Nyoun is constantly smiling and repeating phrases he hears. He recounts his life in Africa with dramatic hand gestures and what he calls 'European English,' which he learned in refugee camps and now speaks too quickly.
How Nyoun came to share an apartment in Whitehall - after living for nine years in a scorching hot refugee camp in Kenya, eating one meal a day of maize and occasionally lentils, sleeping on a straw mat in a tiny hut and living in fear of murderous rebels - is an improbable story of luck and endurance.
It is a story that could be told, more or less, 3,600 times.
That's how many of the 17,000 or so Sudanese boys, who lost their families and homes in southern Sudan because of civil war, are being resettled as young men in dozens of U.S. cities by the State Department.
They are all excited to begin work and don't bat an eye when told they will have to repay the $848 for a plane ride to America.
'Africa is not life,' Nyoun said while walking down Liberty Avenue, Downtown, to register with the state Department of Welfare. 'In Africa, there is no work, just violence. I want to work daily.'
These young men, now mostly between the ages of 18 and 25, were chased from their villages by bullets and bombs, shot for refusing to fight or because of their religious beliefs, running from the crossfire between the Arabic Sudanese government and the Sudan People's Liberation Army.
The media dubbed the wanderers the 'Lost Boys' after the characters in the Peter Pan fairy tale, though there is nothing magical about their parentless and nomadic existence this last decade.
'That is what we are, lost. We are without mothers and fathers. We are without homes. We live by foot,' Nyoun said.

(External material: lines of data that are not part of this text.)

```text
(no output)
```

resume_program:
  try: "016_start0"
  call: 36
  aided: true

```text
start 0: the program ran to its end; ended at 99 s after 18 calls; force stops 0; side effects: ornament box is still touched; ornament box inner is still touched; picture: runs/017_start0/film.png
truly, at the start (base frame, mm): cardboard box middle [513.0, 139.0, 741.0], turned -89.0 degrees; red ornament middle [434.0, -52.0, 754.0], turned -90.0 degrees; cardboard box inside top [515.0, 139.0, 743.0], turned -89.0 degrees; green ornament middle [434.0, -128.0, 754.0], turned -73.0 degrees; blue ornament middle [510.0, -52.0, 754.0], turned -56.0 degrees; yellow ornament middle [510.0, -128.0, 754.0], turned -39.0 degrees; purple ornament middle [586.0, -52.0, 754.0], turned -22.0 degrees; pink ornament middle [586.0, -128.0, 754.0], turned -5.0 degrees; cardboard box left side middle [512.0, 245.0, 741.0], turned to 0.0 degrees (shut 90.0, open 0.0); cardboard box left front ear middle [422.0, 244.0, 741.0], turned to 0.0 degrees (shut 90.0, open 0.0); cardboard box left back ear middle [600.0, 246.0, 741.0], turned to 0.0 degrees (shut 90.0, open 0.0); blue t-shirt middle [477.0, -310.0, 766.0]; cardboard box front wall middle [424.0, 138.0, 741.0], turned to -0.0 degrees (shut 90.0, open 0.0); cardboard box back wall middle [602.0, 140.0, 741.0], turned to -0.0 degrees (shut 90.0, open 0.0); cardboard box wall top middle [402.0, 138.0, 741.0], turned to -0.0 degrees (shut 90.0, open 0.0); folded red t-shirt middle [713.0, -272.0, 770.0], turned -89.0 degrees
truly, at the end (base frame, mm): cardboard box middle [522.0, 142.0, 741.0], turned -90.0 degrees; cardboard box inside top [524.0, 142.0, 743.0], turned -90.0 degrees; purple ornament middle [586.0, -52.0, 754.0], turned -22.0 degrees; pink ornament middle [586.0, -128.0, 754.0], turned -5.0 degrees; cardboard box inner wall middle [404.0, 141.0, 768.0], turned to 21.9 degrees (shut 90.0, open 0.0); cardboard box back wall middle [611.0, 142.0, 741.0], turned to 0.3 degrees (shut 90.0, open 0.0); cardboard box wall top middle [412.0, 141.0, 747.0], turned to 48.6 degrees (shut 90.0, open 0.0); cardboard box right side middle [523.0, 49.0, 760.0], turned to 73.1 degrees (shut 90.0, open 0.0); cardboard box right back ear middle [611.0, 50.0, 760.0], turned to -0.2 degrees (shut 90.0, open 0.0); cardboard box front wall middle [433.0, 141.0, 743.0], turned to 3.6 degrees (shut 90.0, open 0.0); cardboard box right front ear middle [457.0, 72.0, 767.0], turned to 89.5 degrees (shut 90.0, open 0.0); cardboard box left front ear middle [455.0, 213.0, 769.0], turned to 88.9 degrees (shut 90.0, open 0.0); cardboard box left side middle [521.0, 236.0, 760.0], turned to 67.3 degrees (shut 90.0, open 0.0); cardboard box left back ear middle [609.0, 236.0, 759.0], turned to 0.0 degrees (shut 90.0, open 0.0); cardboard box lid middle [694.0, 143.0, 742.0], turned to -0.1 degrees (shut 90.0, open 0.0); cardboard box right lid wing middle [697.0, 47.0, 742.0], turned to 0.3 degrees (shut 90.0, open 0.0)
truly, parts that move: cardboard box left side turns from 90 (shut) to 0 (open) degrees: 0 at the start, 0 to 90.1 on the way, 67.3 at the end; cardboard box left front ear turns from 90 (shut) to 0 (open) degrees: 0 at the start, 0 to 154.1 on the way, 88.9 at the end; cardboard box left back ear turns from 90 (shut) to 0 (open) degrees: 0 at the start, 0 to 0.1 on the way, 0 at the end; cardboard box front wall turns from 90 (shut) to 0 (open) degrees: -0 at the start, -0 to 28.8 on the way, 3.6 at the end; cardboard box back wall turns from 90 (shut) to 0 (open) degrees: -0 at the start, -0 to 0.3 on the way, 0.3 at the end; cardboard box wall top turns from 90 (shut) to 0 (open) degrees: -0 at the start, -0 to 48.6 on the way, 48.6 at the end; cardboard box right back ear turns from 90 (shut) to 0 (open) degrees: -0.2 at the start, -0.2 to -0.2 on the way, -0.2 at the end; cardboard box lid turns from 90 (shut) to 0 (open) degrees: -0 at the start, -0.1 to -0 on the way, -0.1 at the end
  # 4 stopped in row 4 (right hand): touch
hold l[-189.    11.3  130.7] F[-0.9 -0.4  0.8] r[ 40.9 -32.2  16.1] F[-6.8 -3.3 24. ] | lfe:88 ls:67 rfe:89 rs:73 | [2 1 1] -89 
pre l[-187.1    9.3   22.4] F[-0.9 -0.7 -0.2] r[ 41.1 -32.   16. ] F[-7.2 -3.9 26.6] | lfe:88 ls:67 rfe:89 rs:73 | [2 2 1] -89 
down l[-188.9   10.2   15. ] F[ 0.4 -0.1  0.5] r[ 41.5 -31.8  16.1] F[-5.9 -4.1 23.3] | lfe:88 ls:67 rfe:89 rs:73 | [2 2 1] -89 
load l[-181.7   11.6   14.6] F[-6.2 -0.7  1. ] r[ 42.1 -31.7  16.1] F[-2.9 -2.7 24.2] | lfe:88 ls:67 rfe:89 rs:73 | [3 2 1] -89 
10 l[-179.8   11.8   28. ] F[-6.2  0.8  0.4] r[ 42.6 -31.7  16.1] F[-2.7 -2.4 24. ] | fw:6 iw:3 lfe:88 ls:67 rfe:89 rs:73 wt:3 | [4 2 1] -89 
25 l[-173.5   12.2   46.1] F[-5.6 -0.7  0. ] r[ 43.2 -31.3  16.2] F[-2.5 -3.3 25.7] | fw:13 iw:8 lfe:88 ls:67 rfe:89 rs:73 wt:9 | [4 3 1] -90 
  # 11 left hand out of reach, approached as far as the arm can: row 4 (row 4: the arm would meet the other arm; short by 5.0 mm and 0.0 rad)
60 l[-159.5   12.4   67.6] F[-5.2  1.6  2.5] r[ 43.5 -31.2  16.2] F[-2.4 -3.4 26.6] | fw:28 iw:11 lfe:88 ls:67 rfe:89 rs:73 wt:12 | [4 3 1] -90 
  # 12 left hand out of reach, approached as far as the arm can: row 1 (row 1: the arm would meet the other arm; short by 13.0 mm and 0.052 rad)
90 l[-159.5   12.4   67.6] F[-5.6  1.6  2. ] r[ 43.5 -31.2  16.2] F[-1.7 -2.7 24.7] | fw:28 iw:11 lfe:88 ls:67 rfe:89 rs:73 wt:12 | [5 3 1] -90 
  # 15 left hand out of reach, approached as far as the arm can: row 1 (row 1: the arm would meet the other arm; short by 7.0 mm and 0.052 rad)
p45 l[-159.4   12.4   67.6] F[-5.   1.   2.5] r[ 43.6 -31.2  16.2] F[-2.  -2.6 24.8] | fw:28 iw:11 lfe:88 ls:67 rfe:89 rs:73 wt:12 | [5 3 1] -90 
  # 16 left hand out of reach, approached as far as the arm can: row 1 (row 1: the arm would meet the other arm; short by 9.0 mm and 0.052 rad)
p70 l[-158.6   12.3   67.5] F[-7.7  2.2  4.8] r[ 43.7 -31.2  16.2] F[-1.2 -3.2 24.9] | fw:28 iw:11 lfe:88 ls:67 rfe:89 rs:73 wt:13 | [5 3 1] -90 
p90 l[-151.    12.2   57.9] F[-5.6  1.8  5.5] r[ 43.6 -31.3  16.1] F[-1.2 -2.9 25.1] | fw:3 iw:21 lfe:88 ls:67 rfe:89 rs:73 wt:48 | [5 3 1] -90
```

He is one of 16 'Lost Boys' now resettled in Pittsburgh by Catholic Charities of the Catholic Diocese of Pittsburgh, a branch of the U.S. Catholic Conference that was contracted by the State Department to handle the resettlement.
The first, James Luk, has a warehouse job and lives in the same apartment complex as the others. Kuc Kuc, 24, the oldest in Pittsburgh and a sort of father figure to the others, works in a wood factory. Athian Athian - who records say is 21, although he claims to be younger - works an afternoon shift opening mail at Mellon Bank.
The ones who have been here the longest laugh off their early misunderstandings, like being confused by light switches, ceiling fans and stoves. But for the recent arrivals, each day brings a new discovery.
'This I still don't know,' said Nyoun's roommate, Gabriel Deng, 22, pointing at the ceiling fan in his new apartment.
Nyoun, Deng and three others arrived at Pittsburgh International Airport on May 8 and spend their days getting acclimated to their surroundings. They fill out paperwork for Catholic Charities, devour English as a Second Language classes and play basketball.
Soon they will begin preparing for high school equivalency courses and interviewing for jobs. Catholic Charities has provided them with furnished apartments and will support them financially for up to six months.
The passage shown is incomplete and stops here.